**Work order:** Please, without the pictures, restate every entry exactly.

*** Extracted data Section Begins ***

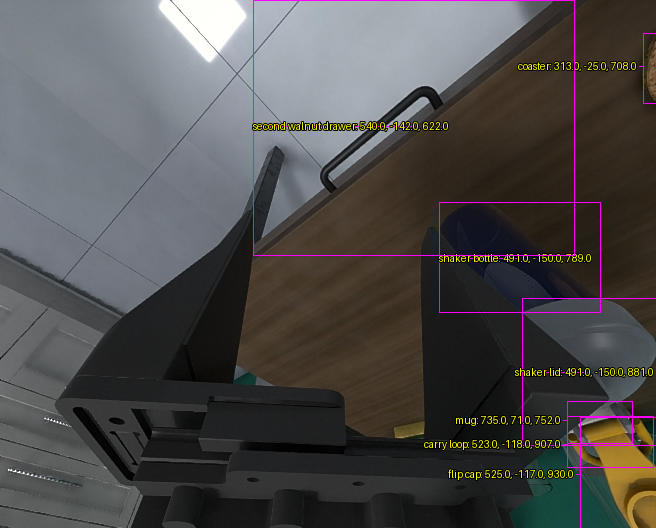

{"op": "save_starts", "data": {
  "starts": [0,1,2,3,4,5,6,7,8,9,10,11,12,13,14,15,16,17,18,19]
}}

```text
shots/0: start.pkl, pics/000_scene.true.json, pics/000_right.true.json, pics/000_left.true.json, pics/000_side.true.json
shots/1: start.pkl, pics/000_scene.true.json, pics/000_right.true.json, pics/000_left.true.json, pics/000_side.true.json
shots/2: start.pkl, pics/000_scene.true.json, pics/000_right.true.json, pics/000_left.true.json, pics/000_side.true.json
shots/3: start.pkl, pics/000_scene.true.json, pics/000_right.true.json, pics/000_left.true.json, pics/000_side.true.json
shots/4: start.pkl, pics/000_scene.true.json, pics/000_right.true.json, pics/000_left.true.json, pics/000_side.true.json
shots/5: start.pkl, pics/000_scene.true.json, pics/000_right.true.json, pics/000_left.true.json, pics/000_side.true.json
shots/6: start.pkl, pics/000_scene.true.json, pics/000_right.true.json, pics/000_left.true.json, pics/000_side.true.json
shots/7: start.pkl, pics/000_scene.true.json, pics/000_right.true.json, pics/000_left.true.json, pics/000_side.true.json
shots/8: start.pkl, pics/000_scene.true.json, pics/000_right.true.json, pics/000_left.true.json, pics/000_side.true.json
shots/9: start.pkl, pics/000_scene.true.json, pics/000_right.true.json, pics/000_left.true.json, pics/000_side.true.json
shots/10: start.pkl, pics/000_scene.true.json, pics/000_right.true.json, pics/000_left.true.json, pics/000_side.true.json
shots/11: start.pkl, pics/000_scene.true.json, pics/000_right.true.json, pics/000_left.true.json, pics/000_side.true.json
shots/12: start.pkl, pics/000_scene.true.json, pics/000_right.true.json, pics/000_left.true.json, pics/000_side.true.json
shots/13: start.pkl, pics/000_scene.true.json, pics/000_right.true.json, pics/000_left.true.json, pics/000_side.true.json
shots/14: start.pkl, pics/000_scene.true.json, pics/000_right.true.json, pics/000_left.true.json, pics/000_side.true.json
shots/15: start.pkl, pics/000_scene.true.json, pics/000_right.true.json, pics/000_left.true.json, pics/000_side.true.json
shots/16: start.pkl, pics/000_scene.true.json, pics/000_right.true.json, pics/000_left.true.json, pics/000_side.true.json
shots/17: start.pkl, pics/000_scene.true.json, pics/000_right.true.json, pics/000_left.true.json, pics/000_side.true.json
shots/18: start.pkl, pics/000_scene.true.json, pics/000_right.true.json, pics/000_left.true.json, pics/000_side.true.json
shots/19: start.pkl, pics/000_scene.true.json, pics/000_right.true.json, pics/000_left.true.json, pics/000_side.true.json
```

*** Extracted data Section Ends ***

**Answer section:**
{"op": "save_starts", "data": {
  "starts": [0,1,2,3,4,5,6,7,8,9,10,11,12,13,14,15,16,17,18,19]
}}

```text
shots/0: start.pkl, pics/000_scene.true.json, pics/000_right.true.json, pics/000_left.true.json, pics/000_side.true.json
shots/1: start.pkl, pics/000_scene.true.json, pics/000_right.true.json, pics/000_left.true.json, pics/000_side.true.json
shots/2: start.pkl, pics/000_scene.true.json, pics/000_right.true.json, pics/000_left.true.json, pics/000_side.true.json
shots/3: start.pkl, pics/000_scene.true.json, pics/000_right.true.json, pics/000_left.true.json, pics/000_side.true.json
shots/4: start.pkl, pics/000_scene.true.json, pics/000_right.true.json, pics/000_left.true.json, pics/000_side.true.json
shots/5: start.pkl, pics/000_scene.true.json, pics/000_right.true.json, pics/000_left.true.json, pics/000_side.true.json
shots/6: start.pkl, pics/000_scene.true.json, pics/000_right.true.json, pics/000_left.true.json, pics/000_side.true.json
shots/7: start.pkl, pics/000_scene.true.json, pics/000_right.true.json, pics/000_left.true.json, pics/000_side.true.json
shots/8: start.pkl, pics/000_scene.true.json, pics/000_right.true.json, pics/000_left.true.json, pics/000_side.true.json
shots/9: start.pkl, pics/000_scene.true.json, pics/000_right.true.json, pics/000_left.true.json, pics/000_side.true.json
shots/10: start.pkl, pics/000_scene.true.json, pics/000_right.true.json, pics/000_left.true.json, pics/000_side.true.json
shots/11: start.pkl, pics/000_scene.true.json, pics/000_right.true.json, pics/000_left.true.json, pics/000_side.true.json
shots/12: start.pkl, pics/000_scene.true.json, pics/000_right.true.json, pics/000_left.true.json, pics/000_side.true.json
shots/13: start.pkl, pics/000_scene.true.json, pics/000_right.true.json, pics/000_left.true.json, pics/000_side.true.json
shots/14: start.pkl, pics/000_scene.true.json, pics/000_right.true.json, pics/000_left.true.json, pics/000_side.true.json
shots/15: start.pkl, pics/000_scene.true.json, pics/000_right.true.json, pics/000_left.true.json, pics/000_side.true.json
shots/16: start.pkl, pics/000_scene.true.json, pics/000_right.true.json, pics/000_left.true.json, pics/000_side.true.json
shots/17: start.pkl, pics/000_scene.true.json, pics/000_right.true.json, pics/000_left.true.json, pics/000_side.true.json
shots/18: start.pkl, pics/000_scene.true.json, pics/000_right.true.json, pics/000_left.true.json, pics/000_side.true.json
shots/19: start.pkl, pics/000_scene.true.json, pics/000_right.true.json, pics/000_left.true.json, pics/000_side.true.json
```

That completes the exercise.